Obblighi degli amministratori di società in crisi: conflitto tra tutela della par condicio creditorum e gestione conservativa

Quando la società versa in stato di insufficienza patrimoniale irreversibile, il pagamento di debiti sociali senza il rispetto delle cause legittime di prelazione – quindi in violazione della par condicio creditorum – costituisce un fatto generativo di responsabilità degli amministratori verso i creditori, salvo che sia giustificato dal compimento di operazioni conservative dell’integrità e del valore del patrimonio sociale, a garanzia dei creditori medesimi. A fronte della crisi ed a maggior ragione dell’insolvenza sub specie di dissesto, il parametro gestorio deve cambiare, essendo da orientare non più a realizzare un lucro ma: (i) al fine esclusivo di conservare il valore e l’integrità del patrimonio sociale (art. 2486 c.c.; cfr. anche OIC 5, OIC 11 par. 23, 24), cioè in base a criteri diversi da quelli tipici della società in bonis e di salvaguardia della garanzia dei creditori (art. 2740 c.c.); (ii) all’adozione di uno degli strumenti previsti per il superamento della crisi ed il recupero della continuità aziendale: piani attestati di risanamento, accordi di ristrutturazione, concordato preventivo (artt. 67 let. d, 160, 182 bis, l.f.). E con l’obbligo di chiedere il fallimento in proprio ove si profili un rischio di incremento del dissesto (art1. 217 n. 4, 224 n. 1 l.f.).

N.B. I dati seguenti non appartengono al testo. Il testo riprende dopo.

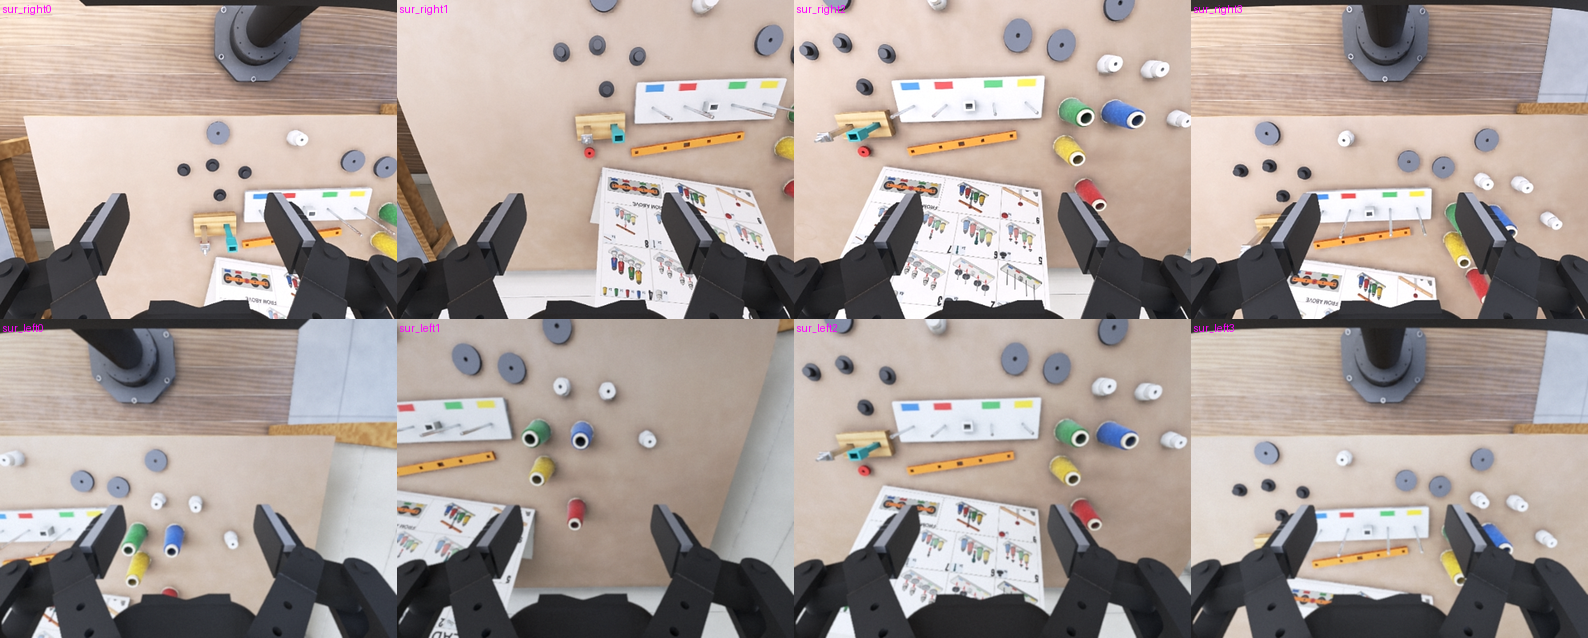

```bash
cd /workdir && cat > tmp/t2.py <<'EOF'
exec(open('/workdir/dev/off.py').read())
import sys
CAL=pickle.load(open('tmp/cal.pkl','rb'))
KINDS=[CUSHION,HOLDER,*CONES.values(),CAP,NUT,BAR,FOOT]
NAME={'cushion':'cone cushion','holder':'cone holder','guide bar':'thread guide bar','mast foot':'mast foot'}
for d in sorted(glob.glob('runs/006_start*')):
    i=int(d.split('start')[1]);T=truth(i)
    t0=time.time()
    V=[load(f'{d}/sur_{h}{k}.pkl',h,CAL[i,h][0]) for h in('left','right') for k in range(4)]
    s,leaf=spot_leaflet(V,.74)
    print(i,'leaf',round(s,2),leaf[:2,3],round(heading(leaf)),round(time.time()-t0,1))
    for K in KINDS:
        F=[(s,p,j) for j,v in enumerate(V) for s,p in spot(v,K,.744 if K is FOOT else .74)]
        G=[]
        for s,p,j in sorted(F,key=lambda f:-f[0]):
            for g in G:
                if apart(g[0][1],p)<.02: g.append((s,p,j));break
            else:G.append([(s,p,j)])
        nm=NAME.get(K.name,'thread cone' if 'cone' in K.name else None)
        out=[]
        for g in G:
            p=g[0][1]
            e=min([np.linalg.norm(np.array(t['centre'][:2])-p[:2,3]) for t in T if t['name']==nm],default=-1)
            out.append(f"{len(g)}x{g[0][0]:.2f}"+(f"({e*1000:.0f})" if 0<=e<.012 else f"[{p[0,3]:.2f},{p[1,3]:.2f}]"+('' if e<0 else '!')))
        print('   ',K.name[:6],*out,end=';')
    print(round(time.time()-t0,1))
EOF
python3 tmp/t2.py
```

In caso di insufficienza patrimoniale della società, l’obbligo di rispetto della par condicio creditorum deve essere coniugato con gli altri obblighi gestori concorrenti che sorgono in capo agli amministratori, in particolare l’obbligo di gestire in modo conservativo; pertanto, nel conflitto tra obbligo di gestione conservativa e obbligo di rispettare la par condicio creditorum (obblighi che possono convergere o divergere sul piano degli effetti economici), dovrà, secondo criterio generale di proporzionalità ed adeguatezza, prevalere il primo quando si possa ritenere che i relativi debiti sono contratti nell’interesse di tutti i creditori.

Il curatore ha la legittimazione ad esercitare l’azione di responsabilità verso gli amministratori per il danno alla massa dei creditori derivante da pagamenti preferenziali anche in assenza di condotte penalmente rilevanti.

19 Maggio 2021

Dies a quo del termine di prescrizione dell’azione di responsabilità esercitata dal curatore fallimentare

Il termine di prescrizione quinquennale per l’esercizio dell’azione sociale di responsabilità ai sensi dell’art. 2393 c.c. e dell’azione di responsabilità dei creditori sociali ex art.2394 c.c. decorre: per l’azione sociale di responsabilità dal momento in cui il danno diventa oggettivamente percepibile all’esterno, manifestandosi nella sfera patrimoniale della società (termine il cui decorso rimane sospeso, ex art. 2941, n. 7 c.c. fino alla cessazione dell’amministratore dalla carica); per l’azione di responsabilità dei creditori dal momento dell’oggettiva percepibilità, da parte dei creditori, dell’insufficienza del patrimonio a soddisfare i crediti che risulti da qualsiasi fatto che possa essere conosciuto.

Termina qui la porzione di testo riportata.